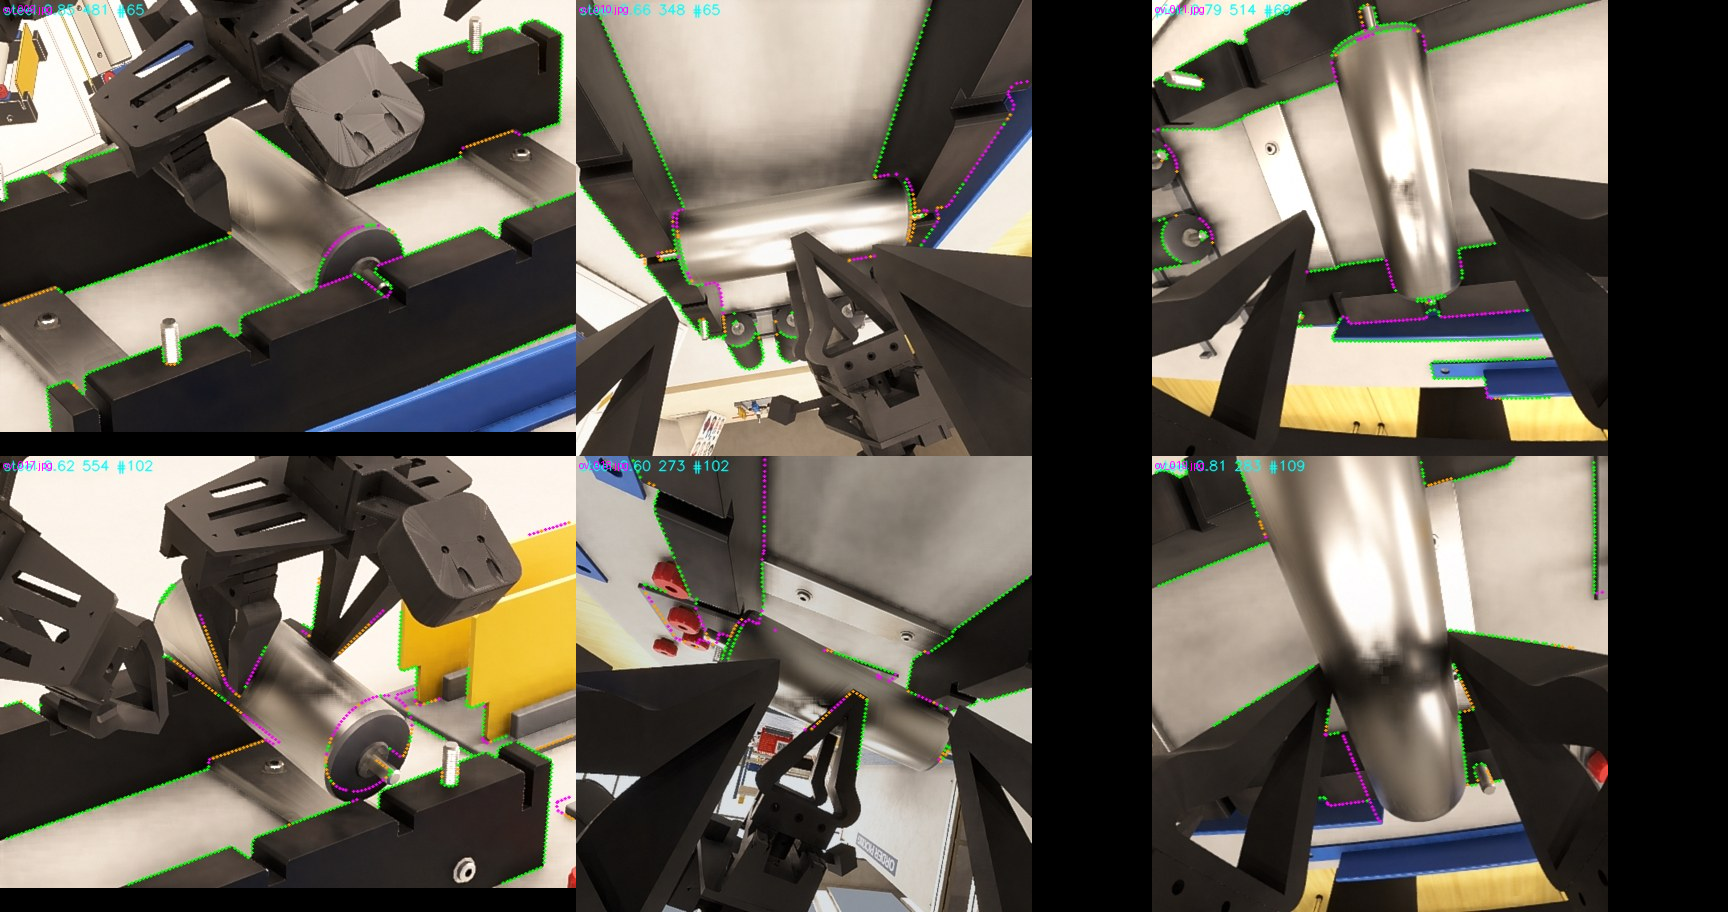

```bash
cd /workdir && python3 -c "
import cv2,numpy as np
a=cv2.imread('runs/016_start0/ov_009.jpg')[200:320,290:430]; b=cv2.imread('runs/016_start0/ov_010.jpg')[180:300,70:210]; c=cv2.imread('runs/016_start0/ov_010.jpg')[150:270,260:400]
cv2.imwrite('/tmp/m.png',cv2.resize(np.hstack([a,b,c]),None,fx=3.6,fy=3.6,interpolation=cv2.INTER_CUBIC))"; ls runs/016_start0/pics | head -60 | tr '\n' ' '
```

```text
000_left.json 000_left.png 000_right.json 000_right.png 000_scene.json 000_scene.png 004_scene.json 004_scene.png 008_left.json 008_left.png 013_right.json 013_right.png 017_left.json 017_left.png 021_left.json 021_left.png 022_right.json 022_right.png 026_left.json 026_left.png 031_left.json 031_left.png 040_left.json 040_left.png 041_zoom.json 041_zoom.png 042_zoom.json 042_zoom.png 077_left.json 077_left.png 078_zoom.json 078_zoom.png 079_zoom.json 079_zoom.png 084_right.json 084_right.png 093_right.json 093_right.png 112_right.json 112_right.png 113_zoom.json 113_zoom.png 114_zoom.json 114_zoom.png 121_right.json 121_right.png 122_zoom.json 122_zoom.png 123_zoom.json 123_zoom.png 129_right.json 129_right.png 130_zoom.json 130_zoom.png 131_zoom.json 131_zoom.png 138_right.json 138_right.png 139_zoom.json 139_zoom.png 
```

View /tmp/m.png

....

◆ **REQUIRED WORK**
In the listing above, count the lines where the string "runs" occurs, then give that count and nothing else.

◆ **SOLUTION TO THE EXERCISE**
2